Adapun tingkat SMA Negeri/Swasta dan MAN akan mempertandingkan kader kesehatan remaja terbaik, UKS terbaik, hafalan Juz 28, 29 dan 30, cerdas cermat Al-Qur’an, serta panahan putra dan putri.
Selain itu, terdapat lomba mewarnai, menggambar, adzan, ceramah dan pidato yang disesuaikan dengan jenjang pendidikan peserta.
Rangkaian Santri Expo MULIA dijadwalkan berlangsung pada 22 hingga 27 September 2026.
Untuk tingkat TK/PAUD dan SD, kegiatan dijadwalkan berlangsung pada 22 September 2026. Selanjutnya, tingkat SMP digelar pada 23 September, sedangkan tingkat SMA pada 24 September 2026.
Pada 25 September, agenda dilanjutkan dengan Tabligh Akbar Remaja Masjid yang dirangkaikan dengan penilaian urban farming dan pemilahan sampah.
Sementara lomba panahan dijadwalkan berlangsung selama dua hari, yakni pada 26 dan 27 September 2026.
“Insya Allah untuk tingkat SD maupun TK kita adakan di tanggal 22 September, kemudian untuk tingkat SMP tanggal 23 September,” ungkapnya.
Untuk meningkatkan antusiasme pelajar mengikuti kegiatan tersebut, Kesra Makassar menyiapkan total hadiah sebesar Rp150 juta untuk seluruh rangkaian lomba.
“Total hadiah yang diperebutkan, karena ini ada hadiah yang kami sudah siapkan, insyaallah dari total kegiatan ini adalah Rp150 juta kita sudah siapkan anggarannya,” kata Syarief.

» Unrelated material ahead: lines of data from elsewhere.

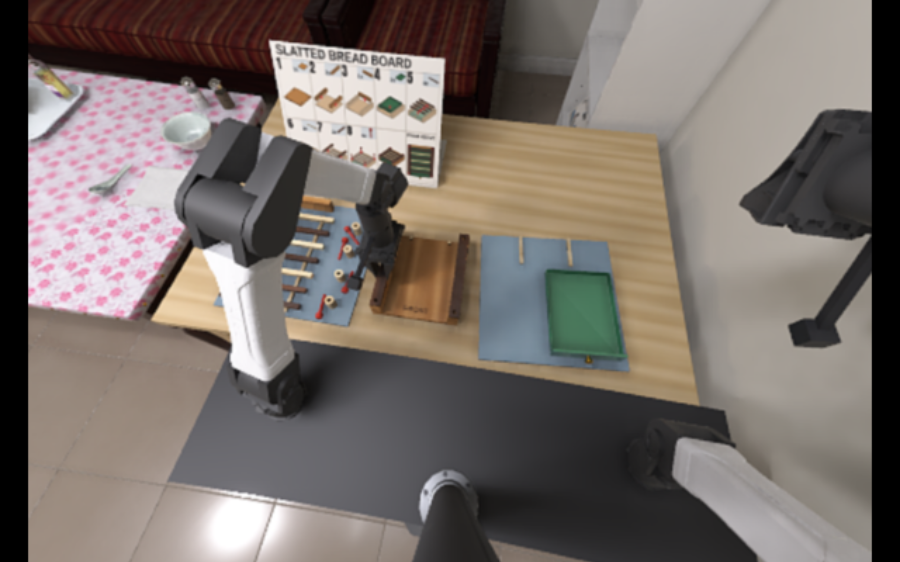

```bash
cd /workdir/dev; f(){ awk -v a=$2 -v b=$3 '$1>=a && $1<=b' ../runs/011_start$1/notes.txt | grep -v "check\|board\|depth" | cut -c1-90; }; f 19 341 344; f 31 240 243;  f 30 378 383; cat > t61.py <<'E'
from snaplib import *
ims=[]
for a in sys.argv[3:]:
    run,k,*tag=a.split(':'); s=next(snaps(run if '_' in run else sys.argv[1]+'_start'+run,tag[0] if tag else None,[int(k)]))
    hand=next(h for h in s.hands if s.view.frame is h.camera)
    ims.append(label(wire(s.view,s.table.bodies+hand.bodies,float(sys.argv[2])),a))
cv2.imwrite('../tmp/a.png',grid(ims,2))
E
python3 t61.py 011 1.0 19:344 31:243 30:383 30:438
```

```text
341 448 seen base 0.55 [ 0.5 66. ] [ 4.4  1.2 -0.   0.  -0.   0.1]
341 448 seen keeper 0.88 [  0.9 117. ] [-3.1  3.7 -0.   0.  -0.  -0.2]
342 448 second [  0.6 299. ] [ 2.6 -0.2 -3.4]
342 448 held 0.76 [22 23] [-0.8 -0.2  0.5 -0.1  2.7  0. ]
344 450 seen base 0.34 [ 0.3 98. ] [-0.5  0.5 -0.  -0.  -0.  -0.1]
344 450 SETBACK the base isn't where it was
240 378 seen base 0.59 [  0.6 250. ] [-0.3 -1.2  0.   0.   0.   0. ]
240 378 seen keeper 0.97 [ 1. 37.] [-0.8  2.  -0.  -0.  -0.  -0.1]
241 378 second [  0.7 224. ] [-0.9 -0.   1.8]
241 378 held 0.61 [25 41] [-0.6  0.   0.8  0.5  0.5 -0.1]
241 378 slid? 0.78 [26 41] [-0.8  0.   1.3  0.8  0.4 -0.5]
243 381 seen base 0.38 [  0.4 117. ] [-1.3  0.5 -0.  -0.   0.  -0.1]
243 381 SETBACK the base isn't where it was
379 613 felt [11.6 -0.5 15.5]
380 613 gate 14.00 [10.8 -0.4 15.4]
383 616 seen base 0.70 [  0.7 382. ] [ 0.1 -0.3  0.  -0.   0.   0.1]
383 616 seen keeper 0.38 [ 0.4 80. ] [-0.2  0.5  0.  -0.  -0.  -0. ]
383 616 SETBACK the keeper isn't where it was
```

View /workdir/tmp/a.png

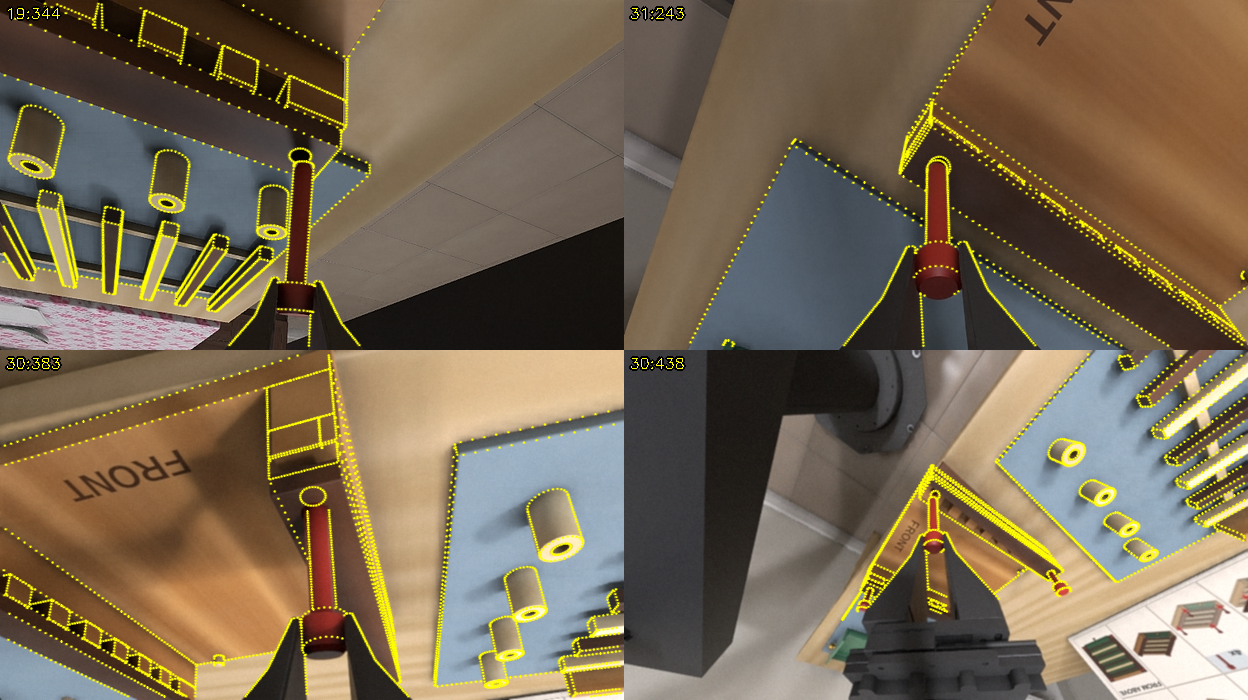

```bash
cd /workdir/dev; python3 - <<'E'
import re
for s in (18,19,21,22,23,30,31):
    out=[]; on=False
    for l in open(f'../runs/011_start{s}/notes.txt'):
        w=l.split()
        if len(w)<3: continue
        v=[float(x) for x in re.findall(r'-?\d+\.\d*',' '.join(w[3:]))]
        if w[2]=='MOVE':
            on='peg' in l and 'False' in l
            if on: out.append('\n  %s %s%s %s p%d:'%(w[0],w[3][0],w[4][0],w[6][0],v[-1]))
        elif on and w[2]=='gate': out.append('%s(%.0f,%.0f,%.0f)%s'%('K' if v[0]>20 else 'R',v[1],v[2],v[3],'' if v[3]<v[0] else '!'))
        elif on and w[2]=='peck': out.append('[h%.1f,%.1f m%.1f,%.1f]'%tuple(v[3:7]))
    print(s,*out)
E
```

Selain hadiah, panitia juga menyediakan souvenir gratis bagi 300 pendaftar pertama pada sejumlah kategori lomba.
Pelaksanaan utama Santri Expo MULIA dijadwalkan berlangsung di Masjid Raya Makassar. Sementara sebagian rangkaian kegiatan juga disiapkan di Masjid Agung Maros.
Kegiatan ini turut mendapat dukungan dari Bank Sulselbar sebagai sponsor.
Bagi pelajar yang ingin mengikuti Santri Expo MULIA 2026, pendaftaran masih dibuka hingga Kamis, 17 September 2026.
Informasi dan pendaftaran peserta dapat dilakukan melalui barcode/QR Code yang tercantum dalam materi publikasi kegiatan.
Panitia juga menyediakan narahubung melalui Yani di nomor 0853-1991-8451 dan Feby di nomor 0821-9324-8269.
Syarief berharap kegiatan tersebut tidak berhenti sebagai kompetisi semata, tetapi mampu memberikan dampak berkelanjutan terhadap pembentukan karakter generasi muda.
“Kami berharap pembinaan generasi muda tidak berhenti pada kompetisi, tetapi berlanjut menjadi kebiasaan dan karakter dalam kehidupan sehari-hari,” tutup Syarief.